The administrators of the collapsed Orla Kiely retail and online business have beaten expectations with the sale of leftover stock from the operation's shops and head office. The goods were sold through direct sales to the public, via a pop-up shop in the run-up to Christmas and in three auctions.
The progress is detailed in a report filed to the UK Companies House by the administrators of Kiely Rowan plc, which went out of business last September with debts of £7.25 million (€8.1 million).
In a press interview in March, Ms Kiely described the collapse of her clothing business as “a bereavement”.
She said: “We did everything we could to save the business and to watch it fail was devastating.”
Joint administrator Chris Newell said in the administrators' first report that the main asset of the company was the stock which has now been realised in full.
Mr Newell had estimated that selling the stock would realise between £45,000 and £60,000, but sales had in fact totalled £75,000.
On the three auctions and pop-up shop sale, Mr Newell said that “selling the items directly to the public generated far higher realisations than would have been achieved if simply sold in bulk”.
He added: “After taking into account the agents’ costs and the actual costs of the auctions and the shop, the joint administrators believe that this has generated a better return into the administration.”
Mr Newell also confirmed that a further £30,000 was realised from the sale of items in the US that had not been anticipated in the firm’s statement of affairs.
However any gains made from the higher-than-expected realisation of stock have been almost wiped out with Mr Newell writing off the prospect of recovering £26,000 owed to the firm by debtors.
A connected entity, Killyon Stem LLP held licensing agreements with manufacturers on behalf of the Orla Kiely brand, and the administrators for that firm are expected to receive a minimum of £73,000 in royalty payments.
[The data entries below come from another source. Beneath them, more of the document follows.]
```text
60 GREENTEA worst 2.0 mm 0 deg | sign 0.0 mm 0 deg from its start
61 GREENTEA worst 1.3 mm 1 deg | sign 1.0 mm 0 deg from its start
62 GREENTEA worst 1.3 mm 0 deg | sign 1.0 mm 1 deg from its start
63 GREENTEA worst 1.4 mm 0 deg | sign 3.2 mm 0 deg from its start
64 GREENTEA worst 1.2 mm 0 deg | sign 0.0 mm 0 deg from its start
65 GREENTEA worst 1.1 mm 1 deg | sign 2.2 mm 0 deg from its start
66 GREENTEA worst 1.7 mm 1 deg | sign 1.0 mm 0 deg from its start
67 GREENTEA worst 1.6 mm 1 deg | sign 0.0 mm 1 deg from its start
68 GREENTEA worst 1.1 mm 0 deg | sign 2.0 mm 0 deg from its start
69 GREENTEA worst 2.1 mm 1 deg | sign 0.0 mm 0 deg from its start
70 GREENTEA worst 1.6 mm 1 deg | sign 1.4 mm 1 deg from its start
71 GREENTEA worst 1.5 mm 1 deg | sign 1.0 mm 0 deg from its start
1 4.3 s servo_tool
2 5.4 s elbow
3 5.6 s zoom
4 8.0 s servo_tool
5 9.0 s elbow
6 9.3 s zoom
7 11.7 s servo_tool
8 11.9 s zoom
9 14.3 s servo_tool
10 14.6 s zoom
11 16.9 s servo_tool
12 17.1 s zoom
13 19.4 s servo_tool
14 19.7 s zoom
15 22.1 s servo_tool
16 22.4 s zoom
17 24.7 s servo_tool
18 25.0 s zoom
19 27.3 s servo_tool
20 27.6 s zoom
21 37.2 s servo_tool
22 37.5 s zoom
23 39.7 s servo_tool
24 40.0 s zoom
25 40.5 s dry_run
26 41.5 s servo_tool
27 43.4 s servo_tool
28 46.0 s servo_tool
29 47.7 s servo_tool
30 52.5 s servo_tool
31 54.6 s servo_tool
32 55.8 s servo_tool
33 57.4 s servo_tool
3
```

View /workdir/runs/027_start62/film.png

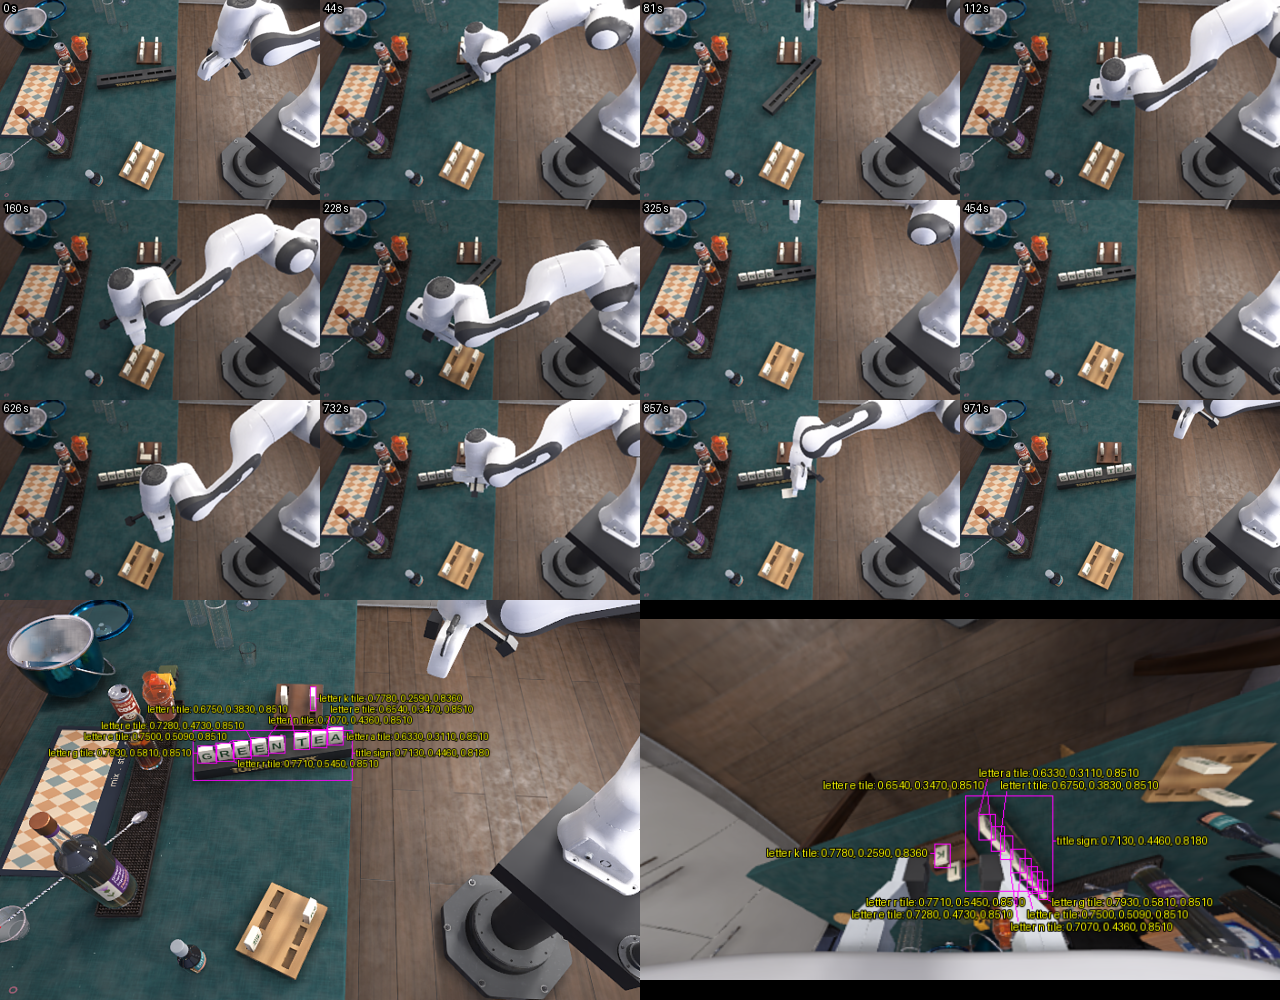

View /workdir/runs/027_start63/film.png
Mr Newell said he expects the administration of Killyon Stem LLP to to make a payment into the Kiely Rowan plc administration, but that the final quantum is uncertain.
During the first phase of the administration to March 20th, the administrators have taken £107,829 in receipts and made £70,492 in payments.
The firm's secured creditor, Metro Bank, is owed £2.15 million and Mr Newell states that "it is not anticipated that the secured creditor will be paid in full".
Mr Newell said his colleagues have incurred significant time costs in assisting former Orla Kiely staff in obtaining payments from the UK Redundancy Payments Office.
He said “preferential claims” relating to holiday pay and wage arrears were estimated to be at £97,412 and to date, preferential claims received totalled £41,398.
Unsecured creditors will be left empty-handed from the administration, with the administrators currently estimating a deficiency in assets of £7.3 million.
Mr Newell said unsecured claims from creditors were estimated at £6.13 million and the administrators have received 231 claims totalling £4.7 million.
Mr Newell also said in accordance with the administrators’ statutory duties, an investigation into the conduct of the company directors of Kiely Rowan plc has been completed. He said a confidential report was submitted to the Insolvency Service on December 21st, 2018.